Theorem — Let R be a ring, M a finitely generated module over R. If a sequence x₁, x₂, ..., x_r of elements of R is a regular sequence on M, then

\operatorname {H} _{i}(K(x_{1},\dots ,x_{r})\otimes M)=0

for all i ≥ 1. In particular, when M = R, this is to say

0\to \wedge ^{r}R^{r}{\overset {d_{r}}{\to }}\wedge ^{r-1}R^{r}\to \cdots \to \wedge ^{2}R^{r}{\overset {d_{2}}{\to }}R^{r}{\overset {[x_{1}\cdots x_{r}]}{\to }}R\to R/(x_{1},\cdots ,x_{r})\to 0

is exact; i.e., $K(x_{1},\dots ,x_{r})$ is an R-free resolution of $R/(x_{1},\dots ,x_{r})$ .

Proof by induction on r. If r = 1, then $\operatorname {H} _{1}(K(x_{1};M))=\operatorname {Ann} _{M}(x_{1})=0$ . Next, assume the assertion is true for r - 1. Then, using the above exact sequence, one sees $\operatorname {H} _{i}(K(x_{1},\dots ,x_{r};M))=0$ for any i ≥ 2. The vanishing is also valid for i = 1, since $x_r$ is a nonzerodivisor on $\operatorname {H} _{0}(K(x_{1},\dots ,x_{r-1};M))=M/(x_{1},\dots ,x_{r-1})M.$ $\square$

Corollary^[2] — Let R, M be as above and x₁, x₂, ..., x_n a sequence of elements of R. Suppose there are a ring S, an S-regular sequence y₁, y₂, ..., y_n in S and a ring homomorphism S → R that maps y_i to x_i. (For example, one can take S = Z[y₁, ..., y_n].) Then

\operatorname {H} _{i}(K(x_{1},\dots ,x_{n})\otimes _{R}M)=\operatorname {Tor} _{i}^{S}(S/(y_{1},\dots ,y_{n}),M).

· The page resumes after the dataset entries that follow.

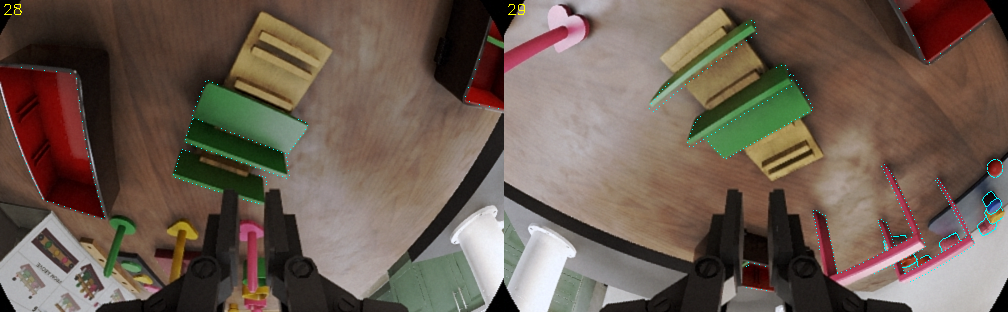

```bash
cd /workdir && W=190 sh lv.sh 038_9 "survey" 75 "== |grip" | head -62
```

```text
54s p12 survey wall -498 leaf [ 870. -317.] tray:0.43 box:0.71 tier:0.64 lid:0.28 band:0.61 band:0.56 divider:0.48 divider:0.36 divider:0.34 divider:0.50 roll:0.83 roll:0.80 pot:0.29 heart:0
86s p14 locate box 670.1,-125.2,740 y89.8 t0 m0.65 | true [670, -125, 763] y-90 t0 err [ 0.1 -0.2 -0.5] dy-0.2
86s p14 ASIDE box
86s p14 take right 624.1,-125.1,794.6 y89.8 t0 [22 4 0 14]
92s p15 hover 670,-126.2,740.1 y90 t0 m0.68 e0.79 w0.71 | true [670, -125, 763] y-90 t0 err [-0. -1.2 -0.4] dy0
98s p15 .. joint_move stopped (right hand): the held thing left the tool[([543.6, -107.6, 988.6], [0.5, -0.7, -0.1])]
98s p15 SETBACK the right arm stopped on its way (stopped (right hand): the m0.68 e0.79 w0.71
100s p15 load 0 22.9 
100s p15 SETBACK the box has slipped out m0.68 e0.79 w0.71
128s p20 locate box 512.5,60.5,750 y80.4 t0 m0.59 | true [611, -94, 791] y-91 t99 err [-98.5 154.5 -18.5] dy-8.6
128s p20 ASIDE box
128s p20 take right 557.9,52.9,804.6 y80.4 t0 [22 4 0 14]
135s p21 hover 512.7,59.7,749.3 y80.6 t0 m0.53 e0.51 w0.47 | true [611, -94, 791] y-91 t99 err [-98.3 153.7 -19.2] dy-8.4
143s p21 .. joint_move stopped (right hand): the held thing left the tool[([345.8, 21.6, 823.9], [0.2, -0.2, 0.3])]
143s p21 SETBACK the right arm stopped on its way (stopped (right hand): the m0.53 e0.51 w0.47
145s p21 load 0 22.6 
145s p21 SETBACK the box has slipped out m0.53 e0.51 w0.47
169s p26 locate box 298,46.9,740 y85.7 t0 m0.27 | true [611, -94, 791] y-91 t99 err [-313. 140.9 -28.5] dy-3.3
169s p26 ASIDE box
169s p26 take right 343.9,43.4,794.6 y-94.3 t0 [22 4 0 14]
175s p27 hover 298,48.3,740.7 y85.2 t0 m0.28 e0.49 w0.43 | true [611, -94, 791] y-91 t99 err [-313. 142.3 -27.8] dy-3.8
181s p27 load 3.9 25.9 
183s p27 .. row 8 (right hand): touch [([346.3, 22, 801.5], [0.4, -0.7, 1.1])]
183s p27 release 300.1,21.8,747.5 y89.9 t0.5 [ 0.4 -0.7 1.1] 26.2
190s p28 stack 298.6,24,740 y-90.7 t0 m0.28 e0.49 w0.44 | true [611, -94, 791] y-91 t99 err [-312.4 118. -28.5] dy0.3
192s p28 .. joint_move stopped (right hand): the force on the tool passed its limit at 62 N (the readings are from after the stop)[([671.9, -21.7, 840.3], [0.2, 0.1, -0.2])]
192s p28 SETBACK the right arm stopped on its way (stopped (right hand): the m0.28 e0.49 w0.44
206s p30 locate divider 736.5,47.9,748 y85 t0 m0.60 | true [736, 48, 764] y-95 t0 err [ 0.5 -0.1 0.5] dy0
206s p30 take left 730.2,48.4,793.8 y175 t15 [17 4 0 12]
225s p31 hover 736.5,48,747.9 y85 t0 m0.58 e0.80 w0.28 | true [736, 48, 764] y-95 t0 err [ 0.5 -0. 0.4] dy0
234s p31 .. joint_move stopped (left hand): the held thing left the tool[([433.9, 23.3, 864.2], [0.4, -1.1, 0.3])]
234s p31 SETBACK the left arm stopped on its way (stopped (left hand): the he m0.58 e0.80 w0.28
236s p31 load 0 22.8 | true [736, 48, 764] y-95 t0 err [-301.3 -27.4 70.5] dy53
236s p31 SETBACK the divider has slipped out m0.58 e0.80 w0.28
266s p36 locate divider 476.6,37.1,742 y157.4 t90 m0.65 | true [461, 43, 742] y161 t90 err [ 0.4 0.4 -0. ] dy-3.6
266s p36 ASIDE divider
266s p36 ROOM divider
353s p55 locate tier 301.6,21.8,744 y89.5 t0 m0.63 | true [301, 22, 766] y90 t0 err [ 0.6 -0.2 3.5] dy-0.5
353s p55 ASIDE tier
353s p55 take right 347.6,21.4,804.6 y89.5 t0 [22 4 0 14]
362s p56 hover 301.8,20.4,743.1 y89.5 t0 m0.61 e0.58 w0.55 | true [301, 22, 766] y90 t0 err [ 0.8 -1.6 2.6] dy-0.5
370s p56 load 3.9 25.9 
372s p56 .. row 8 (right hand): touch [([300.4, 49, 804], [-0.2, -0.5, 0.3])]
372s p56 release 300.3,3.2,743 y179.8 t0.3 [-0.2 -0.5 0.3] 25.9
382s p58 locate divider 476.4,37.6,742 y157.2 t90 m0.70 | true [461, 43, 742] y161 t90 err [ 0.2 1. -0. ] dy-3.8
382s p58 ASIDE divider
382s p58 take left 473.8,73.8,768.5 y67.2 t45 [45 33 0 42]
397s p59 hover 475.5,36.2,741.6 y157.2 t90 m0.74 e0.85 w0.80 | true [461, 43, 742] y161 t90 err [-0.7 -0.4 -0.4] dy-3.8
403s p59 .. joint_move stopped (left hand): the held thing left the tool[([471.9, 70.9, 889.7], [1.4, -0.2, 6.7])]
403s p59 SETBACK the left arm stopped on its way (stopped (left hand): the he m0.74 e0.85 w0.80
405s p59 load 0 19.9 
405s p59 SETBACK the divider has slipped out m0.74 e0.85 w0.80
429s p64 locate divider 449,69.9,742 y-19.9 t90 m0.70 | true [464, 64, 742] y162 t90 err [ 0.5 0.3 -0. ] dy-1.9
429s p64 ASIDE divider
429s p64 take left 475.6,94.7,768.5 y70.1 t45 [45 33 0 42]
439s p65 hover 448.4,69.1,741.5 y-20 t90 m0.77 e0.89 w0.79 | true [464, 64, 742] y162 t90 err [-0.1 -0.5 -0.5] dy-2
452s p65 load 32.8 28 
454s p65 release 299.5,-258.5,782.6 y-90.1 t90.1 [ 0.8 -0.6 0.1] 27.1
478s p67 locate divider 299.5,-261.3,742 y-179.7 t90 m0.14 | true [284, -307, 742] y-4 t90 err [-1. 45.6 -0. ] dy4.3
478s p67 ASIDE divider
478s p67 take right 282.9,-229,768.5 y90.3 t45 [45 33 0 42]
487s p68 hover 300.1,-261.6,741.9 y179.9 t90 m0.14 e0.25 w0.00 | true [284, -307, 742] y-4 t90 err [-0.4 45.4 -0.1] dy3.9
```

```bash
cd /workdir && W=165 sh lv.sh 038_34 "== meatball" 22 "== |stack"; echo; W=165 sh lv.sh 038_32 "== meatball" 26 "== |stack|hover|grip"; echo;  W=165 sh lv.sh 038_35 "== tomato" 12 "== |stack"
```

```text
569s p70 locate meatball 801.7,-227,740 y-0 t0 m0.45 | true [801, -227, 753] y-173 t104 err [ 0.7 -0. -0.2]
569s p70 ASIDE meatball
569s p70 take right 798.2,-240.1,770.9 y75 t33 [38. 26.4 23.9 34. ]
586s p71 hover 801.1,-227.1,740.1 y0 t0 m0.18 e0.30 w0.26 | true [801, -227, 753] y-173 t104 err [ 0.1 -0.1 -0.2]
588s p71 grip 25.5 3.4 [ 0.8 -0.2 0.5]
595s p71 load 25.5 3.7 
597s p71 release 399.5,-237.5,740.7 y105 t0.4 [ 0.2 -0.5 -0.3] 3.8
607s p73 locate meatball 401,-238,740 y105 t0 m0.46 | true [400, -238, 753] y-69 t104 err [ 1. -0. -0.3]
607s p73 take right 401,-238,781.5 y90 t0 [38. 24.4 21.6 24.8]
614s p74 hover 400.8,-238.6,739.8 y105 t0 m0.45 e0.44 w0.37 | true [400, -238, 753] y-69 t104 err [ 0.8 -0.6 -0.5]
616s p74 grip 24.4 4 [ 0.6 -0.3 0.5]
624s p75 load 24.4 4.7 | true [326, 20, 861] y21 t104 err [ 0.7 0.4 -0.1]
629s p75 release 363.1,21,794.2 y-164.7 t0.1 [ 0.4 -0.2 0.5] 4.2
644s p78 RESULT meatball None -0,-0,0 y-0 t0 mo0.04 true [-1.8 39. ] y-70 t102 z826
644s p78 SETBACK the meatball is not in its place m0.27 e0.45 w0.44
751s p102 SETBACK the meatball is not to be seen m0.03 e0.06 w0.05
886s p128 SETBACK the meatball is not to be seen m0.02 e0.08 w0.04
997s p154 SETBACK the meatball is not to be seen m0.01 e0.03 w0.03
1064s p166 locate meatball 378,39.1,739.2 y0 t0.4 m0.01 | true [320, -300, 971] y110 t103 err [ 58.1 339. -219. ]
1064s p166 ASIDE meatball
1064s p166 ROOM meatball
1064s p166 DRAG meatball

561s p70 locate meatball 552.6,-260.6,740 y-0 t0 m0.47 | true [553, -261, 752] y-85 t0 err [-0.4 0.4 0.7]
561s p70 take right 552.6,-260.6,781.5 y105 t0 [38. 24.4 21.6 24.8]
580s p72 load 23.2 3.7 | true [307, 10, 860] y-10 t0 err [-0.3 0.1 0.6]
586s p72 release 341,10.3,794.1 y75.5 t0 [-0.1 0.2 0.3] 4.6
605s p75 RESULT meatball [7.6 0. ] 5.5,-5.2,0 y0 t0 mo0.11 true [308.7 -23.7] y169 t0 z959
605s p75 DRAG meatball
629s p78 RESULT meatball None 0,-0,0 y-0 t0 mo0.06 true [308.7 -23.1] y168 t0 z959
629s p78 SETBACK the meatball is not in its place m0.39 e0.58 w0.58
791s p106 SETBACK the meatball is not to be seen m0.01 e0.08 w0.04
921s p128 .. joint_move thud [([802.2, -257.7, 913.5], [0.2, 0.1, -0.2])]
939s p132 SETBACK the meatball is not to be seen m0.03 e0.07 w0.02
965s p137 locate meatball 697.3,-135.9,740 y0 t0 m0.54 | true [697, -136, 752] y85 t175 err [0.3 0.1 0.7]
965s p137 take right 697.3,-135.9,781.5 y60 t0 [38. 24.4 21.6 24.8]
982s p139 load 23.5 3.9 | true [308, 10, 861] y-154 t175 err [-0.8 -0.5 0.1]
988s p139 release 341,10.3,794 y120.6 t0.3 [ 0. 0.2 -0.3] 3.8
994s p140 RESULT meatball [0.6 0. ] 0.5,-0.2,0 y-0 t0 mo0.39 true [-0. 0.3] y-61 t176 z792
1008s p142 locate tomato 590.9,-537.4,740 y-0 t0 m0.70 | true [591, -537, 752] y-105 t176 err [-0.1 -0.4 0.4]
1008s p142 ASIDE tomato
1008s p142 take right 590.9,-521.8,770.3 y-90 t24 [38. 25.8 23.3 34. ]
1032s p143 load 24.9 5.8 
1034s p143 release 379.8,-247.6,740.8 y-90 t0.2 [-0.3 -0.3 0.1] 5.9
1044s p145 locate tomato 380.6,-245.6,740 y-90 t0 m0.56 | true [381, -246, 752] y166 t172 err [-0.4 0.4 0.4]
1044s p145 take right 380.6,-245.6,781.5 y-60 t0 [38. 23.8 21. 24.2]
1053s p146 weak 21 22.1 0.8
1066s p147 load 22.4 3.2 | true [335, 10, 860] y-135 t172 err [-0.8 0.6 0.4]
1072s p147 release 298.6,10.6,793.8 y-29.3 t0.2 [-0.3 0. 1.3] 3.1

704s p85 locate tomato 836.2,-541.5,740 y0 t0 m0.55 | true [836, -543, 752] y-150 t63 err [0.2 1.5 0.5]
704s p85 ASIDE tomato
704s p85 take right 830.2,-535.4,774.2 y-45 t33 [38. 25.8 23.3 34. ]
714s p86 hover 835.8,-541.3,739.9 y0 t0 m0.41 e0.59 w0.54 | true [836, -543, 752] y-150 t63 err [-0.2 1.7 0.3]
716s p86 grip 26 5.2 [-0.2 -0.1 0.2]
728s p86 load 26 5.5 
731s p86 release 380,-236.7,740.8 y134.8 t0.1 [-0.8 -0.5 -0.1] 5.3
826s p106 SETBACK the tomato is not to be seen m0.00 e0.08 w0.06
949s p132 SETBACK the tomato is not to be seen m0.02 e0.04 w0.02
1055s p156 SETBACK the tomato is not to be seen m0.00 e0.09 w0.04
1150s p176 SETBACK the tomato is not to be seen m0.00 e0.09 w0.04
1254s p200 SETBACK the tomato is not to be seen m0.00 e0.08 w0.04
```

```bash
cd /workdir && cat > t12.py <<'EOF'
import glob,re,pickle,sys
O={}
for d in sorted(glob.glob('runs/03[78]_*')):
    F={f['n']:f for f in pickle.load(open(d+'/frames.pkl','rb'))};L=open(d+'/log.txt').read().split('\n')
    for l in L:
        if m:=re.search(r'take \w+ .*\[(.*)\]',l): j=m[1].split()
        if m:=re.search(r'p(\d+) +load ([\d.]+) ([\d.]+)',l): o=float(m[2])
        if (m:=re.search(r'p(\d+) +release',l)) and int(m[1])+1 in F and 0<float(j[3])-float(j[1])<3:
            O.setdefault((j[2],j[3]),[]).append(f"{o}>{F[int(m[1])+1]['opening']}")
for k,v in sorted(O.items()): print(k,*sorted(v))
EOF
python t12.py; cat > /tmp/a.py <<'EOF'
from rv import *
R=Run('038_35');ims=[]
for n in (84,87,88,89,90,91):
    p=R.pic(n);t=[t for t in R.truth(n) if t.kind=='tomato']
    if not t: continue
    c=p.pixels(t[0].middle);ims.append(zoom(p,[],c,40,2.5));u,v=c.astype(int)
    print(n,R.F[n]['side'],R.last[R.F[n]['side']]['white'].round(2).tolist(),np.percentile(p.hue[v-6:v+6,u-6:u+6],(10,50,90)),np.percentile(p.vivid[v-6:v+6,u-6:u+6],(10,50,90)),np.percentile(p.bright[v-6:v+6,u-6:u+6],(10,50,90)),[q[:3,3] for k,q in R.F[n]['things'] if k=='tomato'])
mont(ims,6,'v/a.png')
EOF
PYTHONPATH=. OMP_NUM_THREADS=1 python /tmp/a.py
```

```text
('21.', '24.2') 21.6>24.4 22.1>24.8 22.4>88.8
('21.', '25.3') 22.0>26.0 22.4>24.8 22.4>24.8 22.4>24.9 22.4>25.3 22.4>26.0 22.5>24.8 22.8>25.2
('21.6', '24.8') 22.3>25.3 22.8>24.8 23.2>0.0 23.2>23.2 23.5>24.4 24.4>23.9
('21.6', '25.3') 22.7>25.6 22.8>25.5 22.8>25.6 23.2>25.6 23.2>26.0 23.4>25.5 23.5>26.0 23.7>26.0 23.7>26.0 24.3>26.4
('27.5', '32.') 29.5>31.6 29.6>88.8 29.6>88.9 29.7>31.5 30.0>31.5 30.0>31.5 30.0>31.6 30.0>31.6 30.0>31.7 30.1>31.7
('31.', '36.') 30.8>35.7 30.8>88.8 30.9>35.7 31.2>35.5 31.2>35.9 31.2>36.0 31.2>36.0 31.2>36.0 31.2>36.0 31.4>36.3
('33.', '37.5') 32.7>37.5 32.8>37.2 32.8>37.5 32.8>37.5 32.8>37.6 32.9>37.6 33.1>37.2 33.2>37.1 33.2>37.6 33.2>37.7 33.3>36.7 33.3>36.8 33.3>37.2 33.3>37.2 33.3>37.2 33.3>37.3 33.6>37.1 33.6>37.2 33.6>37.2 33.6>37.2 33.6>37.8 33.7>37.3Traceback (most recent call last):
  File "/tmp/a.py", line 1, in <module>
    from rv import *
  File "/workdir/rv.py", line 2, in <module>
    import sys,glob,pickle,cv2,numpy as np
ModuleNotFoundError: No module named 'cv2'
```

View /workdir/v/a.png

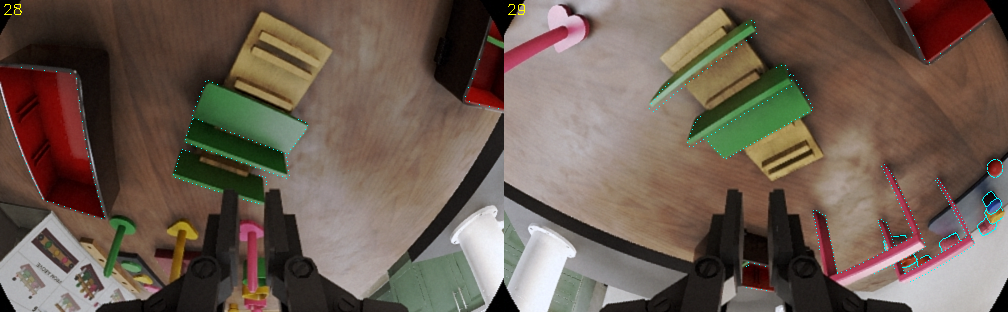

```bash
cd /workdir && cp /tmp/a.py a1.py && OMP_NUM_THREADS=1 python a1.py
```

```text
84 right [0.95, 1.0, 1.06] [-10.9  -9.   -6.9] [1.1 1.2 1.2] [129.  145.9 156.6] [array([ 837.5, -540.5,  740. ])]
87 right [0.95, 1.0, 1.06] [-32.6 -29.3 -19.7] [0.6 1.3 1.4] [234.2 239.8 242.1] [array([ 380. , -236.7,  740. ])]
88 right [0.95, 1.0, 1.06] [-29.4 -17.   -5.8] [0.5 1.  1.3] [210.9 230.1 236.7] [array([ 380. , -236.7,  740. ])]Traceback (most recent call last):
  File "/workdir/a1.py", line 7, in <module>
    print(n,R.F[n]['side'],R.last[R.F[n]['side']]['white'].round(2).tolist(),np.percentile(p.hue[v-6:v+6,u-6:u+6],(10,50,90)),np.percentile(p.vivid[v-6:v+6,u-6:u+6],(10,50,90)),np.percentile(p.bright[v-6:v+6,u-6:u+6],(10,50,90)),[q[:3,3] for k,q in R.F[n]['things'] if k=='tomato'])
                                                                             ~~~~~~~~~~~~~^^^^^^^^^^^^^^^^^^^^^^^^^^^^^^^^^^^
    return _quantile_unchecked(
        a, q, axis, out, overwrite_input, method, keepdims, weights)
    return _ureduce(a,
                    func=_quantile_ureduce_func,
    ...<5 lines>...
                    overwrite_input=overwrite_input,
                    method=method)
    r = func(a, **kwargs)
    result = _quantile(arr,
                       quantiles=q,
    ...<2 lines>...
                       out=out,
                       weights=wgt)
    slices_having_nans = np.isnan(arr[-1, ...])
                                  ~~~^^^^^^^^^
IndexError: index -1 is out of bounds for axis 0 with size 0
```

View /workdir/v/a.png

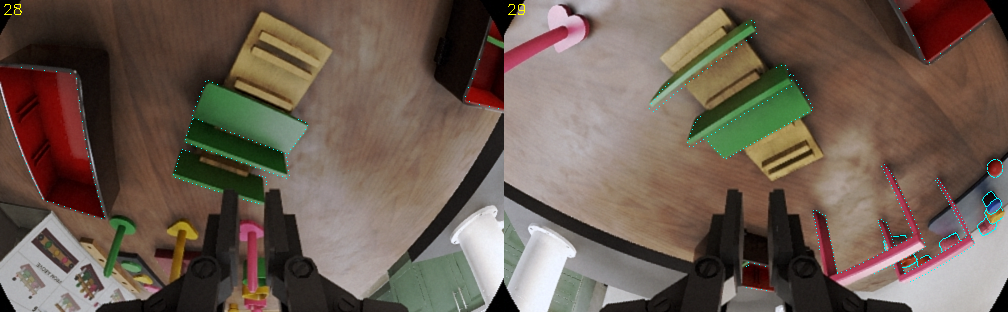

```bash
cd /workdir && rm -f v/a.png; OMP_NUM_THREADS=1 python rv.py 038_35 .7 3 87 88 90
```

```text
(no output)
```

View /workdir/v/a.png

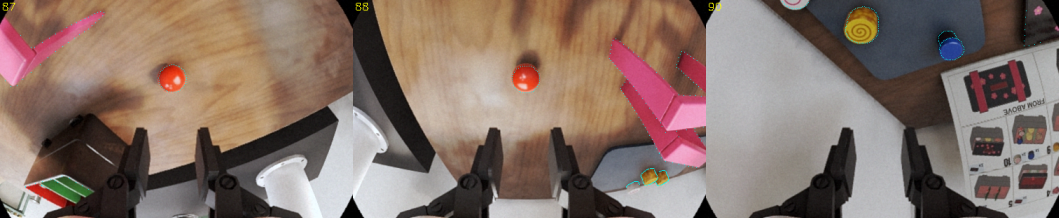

where Tor denotes the Tor functor and M is an S-module through S → R.

Proof: By the theorem applied to S and S as an S-module, we see K(y₁, ..., y_n) is an S-free resolution of S/(y₁, ..., y_n). So, by definition, the i-th homology of $K(y_{1},\dots ,y_{n})\otimes _{S}M$ is the right-hand side of the above. On the other hand, $K(y_{1},\dots ,y_{n})\otimes _{S}M=K(x_{1},\dots ,x_{n})\otimes _{R}M$ by the definition of the S-module structure on M. $\square$

Corollary^[3] — Let R, M be as above and x₁, x₂, ..., x_n a sequence of elements of R. Then both the ideal I = (x₁, ..., x_n) and the annihilator of M annihilate

\operatorname {H} _{i}(K(x_{1},\dots ,x_{n})\otimes M)

for all i.

Proof: Let S = R[y₁, ..., y_n]. Turn M into an S-module through the ring homomorphism S → R, y_i → x_i and R an S-module through y_i → 0. By the preceding corollary, $\operatorname {H} _{i}(K(x_{1},\dots ,x_{n})\otimes M)=\operatorname {Tor} _{i}^{S}(R,M)$ and then

\operatorname {Ann} _{S}(\operatorname {Tor} _{i}^{S}(R,M))\supset \operatorname {Ann} _{S}(R)+\operatorname {Ann} _{S}(M)\supset (y_{1},\dots ,y_{n})+\operatorname {Ann} _{R}(M)+(y_{1}-x_{1},...,y_{n}-x_{n}).

\square

For a Noetherian local ring, the converse of the theorem holds. More generally,

Theorem — Let R be a Noetherian ring and M a nonzero finitely generated module over R . If x₁, x₂, ..., x_r are elements of the Jacobson radical of R, then the following are equivalent:

The sequence $x_{1},\dots ,x_{r}$ is a regular sequence on M,
$\operatorname {H} _{1}(K(x_{1},\dots ,x_{r})\otimes M)=0$ ,
$\operatorname {H} _{i}(K(x_{1},\dots ,x_{r})\otimes M)=0$ for all i ≥ 1.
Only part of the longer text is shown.